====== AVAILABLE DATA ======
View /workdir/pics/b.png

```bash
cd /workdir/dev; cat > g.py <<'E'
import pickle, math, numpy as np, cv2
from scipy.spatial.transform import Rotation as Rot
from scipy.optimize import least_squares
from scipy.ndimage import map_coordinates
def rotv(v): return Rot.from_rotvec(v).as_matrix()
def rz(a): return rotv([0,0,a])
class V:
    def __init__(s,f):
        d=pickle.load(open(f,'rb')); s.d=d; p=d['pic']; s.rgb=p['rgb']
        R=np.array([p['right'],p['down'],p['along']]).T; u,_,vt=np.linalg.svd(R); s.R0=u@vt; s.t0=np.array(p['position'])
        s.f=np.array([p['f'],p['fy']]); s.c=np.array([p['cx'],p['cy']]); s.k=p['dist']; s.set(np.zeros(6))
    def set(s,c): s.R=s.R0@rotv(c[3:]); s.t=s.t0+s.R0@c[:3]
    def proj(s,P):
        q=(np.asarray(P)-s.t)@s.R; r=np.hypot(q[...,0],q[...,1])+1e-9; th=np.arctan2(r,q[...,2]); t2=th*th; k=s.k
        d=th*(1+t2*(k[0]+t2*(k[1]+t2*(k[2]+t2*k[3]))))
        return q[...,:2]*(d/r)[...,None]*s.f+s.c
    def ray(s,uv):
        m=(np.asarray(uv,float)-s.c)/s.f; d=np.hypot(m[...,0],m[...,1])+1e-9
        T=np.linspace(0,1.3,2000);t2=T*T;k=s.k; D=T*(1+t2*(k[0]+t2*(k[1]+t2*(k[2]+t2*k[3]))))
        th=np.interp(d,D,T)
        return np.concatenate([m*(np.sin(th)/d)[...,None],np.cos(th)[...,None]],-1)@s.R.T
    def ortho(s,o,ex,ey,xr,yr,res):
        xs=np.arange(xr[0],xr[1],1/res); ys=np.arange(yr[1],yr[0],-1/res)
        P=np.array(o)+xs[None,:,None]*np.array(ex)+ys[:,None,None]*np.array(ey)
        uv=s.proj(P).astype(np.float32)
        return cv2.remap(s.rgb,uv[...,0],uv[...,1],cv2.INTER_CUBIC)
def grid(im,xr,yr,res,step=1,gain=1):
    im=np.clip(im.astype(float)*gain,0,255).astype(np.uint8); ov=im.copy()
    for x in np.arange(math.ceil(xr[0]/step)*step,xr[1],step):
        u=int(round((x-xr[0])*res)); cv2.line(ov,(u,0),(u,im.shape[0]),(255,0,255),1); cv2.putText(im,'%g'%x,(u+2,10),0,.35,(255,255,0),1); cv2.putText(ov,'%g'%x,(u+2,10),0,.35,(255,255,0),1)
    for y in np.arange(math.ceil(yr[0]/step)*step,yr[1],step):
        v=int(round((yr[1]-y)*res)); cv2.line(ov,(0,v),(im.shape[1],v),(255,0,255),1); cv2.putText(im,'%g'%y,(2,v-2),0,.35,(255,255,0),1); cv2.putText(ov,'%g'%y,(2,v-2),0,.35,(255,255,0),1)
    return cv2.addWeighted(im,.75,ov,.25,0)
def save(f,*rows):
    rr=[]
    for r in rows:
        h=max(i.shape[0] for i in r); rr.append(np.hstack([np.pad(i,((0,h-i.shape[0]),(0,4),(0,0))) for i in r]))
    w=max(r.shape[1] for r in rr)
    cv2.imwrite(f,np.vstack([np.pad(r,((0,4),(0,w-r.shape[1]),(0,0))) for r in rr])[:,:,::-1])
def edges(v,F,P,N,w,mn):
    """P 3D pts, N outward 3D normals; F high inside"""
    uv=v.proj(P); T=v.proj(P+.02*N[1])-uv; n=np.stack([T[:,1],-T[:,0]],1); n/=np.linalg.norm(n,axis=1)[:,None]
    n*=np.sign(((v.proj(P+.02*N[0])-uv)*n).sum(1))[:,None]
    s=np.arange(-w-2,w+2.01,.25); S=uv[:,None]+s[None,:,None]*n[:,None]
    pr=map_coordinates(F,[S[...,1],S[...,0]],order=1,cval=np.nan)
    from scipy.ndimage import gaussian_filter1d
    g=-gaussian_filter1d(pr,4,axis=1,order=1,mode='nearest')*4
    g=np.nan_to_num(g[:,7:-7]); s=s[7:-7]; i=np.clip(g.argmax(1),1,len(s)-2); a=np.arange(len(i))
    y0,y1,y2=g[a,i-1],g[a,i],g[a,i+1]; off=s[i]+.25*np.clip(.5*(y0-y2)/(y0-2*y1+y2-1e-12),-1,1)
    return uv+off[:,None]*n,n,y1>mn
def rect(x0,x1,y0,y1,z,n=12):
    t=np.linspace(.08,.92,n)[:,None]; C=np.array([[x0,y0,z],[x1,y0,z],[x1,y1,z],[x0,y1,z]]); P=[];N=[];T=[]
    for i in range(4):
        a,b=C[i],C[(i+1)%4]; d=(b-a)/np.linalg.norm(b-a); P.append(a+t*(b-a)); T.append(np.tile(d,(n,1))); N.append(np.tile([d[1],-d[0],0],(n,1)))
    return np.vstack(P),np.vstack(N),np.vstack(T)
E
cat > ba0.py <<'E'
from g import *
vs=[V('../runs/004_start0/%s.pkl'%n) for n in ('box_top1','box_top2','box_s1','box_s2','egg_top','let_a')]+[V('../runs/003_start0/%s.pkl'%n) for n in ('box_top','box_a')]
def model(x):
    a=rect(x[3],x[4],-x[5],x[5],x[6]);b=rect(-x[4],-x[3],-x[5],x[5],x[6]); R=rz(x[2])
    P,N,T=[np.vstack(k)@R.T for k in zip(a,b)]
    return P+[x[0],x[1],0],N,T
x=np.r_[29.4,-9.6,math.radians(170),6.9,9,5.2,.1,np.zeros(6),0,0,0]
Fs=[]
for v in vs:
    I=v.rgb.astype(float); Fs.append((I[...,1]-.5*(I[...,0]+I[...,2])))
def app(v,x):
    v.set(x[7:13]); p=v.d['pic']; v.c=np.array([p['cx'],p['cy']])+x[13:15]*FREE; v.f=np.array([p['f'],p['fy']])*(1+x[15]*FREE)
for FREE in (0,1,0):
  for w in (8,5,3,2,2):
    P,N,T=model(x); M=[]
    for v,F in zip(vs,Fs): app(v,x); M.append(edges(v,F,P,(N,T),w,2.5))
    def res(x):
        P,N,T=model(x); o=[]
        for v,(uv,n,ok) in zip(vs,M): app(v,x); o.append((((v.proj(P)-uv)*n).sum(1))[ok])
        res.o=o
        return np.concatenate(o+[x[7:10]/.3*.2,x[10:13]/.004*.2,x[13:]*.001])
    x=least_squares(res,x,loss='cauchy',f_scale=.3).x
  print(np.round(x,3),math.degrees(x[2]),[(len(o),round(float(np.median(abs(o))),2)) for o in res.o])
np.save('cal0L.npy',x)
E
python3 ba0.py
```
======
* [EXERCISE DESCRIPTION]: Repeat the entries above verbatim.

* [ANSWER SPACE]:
View /workdir/pics/b.png

```bash
cd /workdir/dev; cat > g.py <<'E'
import pickle, math, numpy as np, cv2
from scipy.spatial.transform import Rotation as Rot
from scipy.optimize import least_squares
from scipy.ndimage import map_coordinates
def rotv(v): return Rot.from_rotvec(v).as_matrix()
def rz(a): return rotv([0,0,a])
class V:
    def __init__(s,f):
        d=pickle.load(open(f,'rb')); s.d=d; p=d['pic']; s.rgb=p['rgb']
        R=np.array([p['right'],p['down'],p['along']]).T; u,_,vt=np.linalg.svd(R); s.R0=u@vt; s.t0=np.array(p['position'])
        s.f=np.array([p['f'],p['fy']]); s.c=np.array([p['cx'],p['cy']]); s.k=p['dist']; s.set(np.zeros(6))
    def set(s,c): s.R=s.R0@rotv(c[3:]); s.t=s.t0+s.R0@c[:3]
    def proj(s,P):
        q=(np.asarray(P)-s.t)@s.R; r=np.hypot(q[...,0],q[...,1])+1e-9; th=np.arctan2(r,q[...,2]); t2=th*th; k=s.k
        d=th*(1+t2*(k[0]+t2*(k[1]+t2*(k[2]+t2*k[3]))))
        return q[...,:2]*(d/r)[...,None]*s.f+s.c
    def ray(s,uv):
        m=(np.asarray(uv,float)-s.c)/s.f; d=np.hypot(m[...,0],m[...,1])+1e-9
        T=np.linspace(0,1.3,2000);t2=T*T;k=s.k; D=T*(1+t2*(k[0]+t2*(k[1]+t2*(k[2]+t2*k[3]))))
        th=np.interp(d,D,T)
        return np.concatenate([m*(np.sin(th)/d)[...,None],np.cos(th)[...,None]],-1)@s.R.T
    def ortho(s,o,ex,ey,xr,yr,res):
        xs=np.arange(xr[0],xr[1],1/res); ys=np.arange(yr[1],yr[0],-1/res)
        P=np.array(o)+xs[None,:,None]*np.array(ex)+ys[:,None,None]*np.array(ey)
        uv=s.proj(P).astype(np.float32)
        return cv2.remap(s.rgb,uv[...,0],uv[...,1],cv2.INTER_CUBIC)
def grid(im,xr,yr,res,step=1,gain=1):
    im=np.clip(im.astype(float)*gain,0,255).astype(np.uint8); ov=im.copy()
    for x in np.arange(math.ceil(xr[0]/step)*step,xr[1],step):
        u=int(round((x-xr[0])*res)); cv2.line(ov,(u,0),(u,im.shape[0]),(255,0,255),1); cv2.putText(im,'%g'%x,(u+2,10),0,.35,(255,255,0),1); cv2.putText(ov,'%g'%x,(u+2,10),0,.35,(255,255,0),1)
    for y in np.arange(math.ceil(yr[0]/step)*step,yr[1],step):
        v=int(round((yr[1]-y)*res)); cv2.line(ov,(0,v),(im.shape[1],v),(255,0,255),1); cv2.putText(im,'%g'%y,(2,v-2),0,.35,(255,255,0),1); cv2.putText(ov,'%g'%y,(2,v-2),0,.35,(255,255,0),1)
    return cv2.addWeighted(im,.75,ov,.25,0)
def save(f,*rows):
    rr=[]
    for r in rows:
        h=max(i.shape[0] for i in r); rr.append(np.hstack([np.pad(i,((0,h-i.shape[0]),(0,4),(0,0))) for i in r]))
    w=max(r.shape[1] for r in rr)
    cv2.imwrite(f,np.vstack([np.pad(r,((0,4),(0,w-r.shape[1]),(0,0))) for r in rr])[:,:,::-1])
def edges(v,F,P,N,w,mn):
    """P 3D pts, N outward 3D normals; F high inside"""
    uv=v.proj(P); T=v.proj(P+.02*N[1])-uv; n=np.stack([T[:,1],-T[:,0]],1); n/=np.linalg.norm(n,axis=1)[:,None]
    n*=np.sign(((v.proj(P+.02*N[0])-uv)*n).sum(1))[:,None]
    s=np.arange(-w-2,w+2.01,.25); S=uv[:,None]+s[None,:,None]*n[:,None]
    pr=map_coordinates(F,[S[...,1],S[...,0]],order=1,cval=np.nan)
    from scipy.ndimage import gaussian_filter1d
    g=-gaussian_filter1d(pr,4,axis=1,order=1,mode='nearest')*4
    g=np.nan_to_num(g[:,7:-7]); s=s[7:-7]; i=np.clip(g.argmax(1),1,len(s)-2); a=np.arange(len(i))
    y0,y1,y2=g[a,i-1],g[a,i],g[a,i+1]; off=s[i]+.25*np.clip(.5*(y0-y2)/(y0-2*y1+y2-1e-12),-1,1)
    return uv+off[:,None]*n,n,y1>mn
def rect(x0,x1,y0,y1,z,n=12):
    t=np.linspace(.08,.92,n)[:,None]; C=np.array([[x0,y0,z],[x1,y0,z],[x1,y1,z],[x0,y1,z]]); P=[];N=[];T=[]
    for i in range(4):
        a,b=C[i],C[(i+1)%4]; d=(b-a)/np.linalg.norm(b-a); P.append(a+t*(b-a)); T.append(np.tile(d,(n,1))); N.append(np.tile([d[1],-d[0],0],(n,1)))
    return np.vstack(P),np.vstack(N),np.vstack(T)
E
cat > ba0.py <<'E'
from g import *
vs=[V('../runs/004_start0/%s.pkl'%n) for n in ('box_top1','box_top2','box_s1','box_s2','egg_top','let_a')]+[V('../runs/003_start0/%s.pkl'%n) for n in ('box_top','box_a')]
def model(x):
    a=rect(x[3],x[4],-x[5],x[5],x[6]);b=rect(-x[4],-x[3],-x[5],x[5],x[6]); R=rz(x[2])
    P,N,T=[np.vstack(k)@R.T for k in zip(a,b)]
    return P+[x[0],x[1],0],N,T
x=np.r_[29.4,-9.6,math.radians(170),6.9,9,5.2,.1,np.zeros(6),0,0,0]
Fs=[]
for v in vs:
    I=v.rgb.astype(float); Fs.append((I[...,1]-.5*(I[...,0]+I[...,2])))
def app(v,x):
    v.set(x[7:13]); p=v.d['pic']; v.c=np.array([p['cx'],p['cy']])+x[13:15]*FREE; v.f=np.array([p['f'],p['fy']])*(1+x[15]*FREE)
for FREE in (0,1,0):
  for w in (8,5,3,2,2):
    P,N,T=model(x); M=[]
    for v,F in zip(vs,Fs): app(v,x); M.append(edges(v,F,P,(N,T),w,2.5))
    def res(x):
        P,N,T=model(x); o=[]
        for v,(uv,n,ok) in zip(vs,M): app(v,x); o.append((((v.proj(P)-uv)*n).sum(1))[ok])
        res.o=o
        return np.concatenate(o+[x[7:10]/.3*.2,x[10:13]/.004*.2,x[13:]*.001])
    x=least_squares(res,x,loss='cauchy',f_scale=.3).x
  print(np.round(x,3),math.degrees(x[2]),[(len(o),round(float(np.median(abs(o))),2)) for o in res.o])
np.save('cal0L.npy',x)
E
python3 ba0.py
```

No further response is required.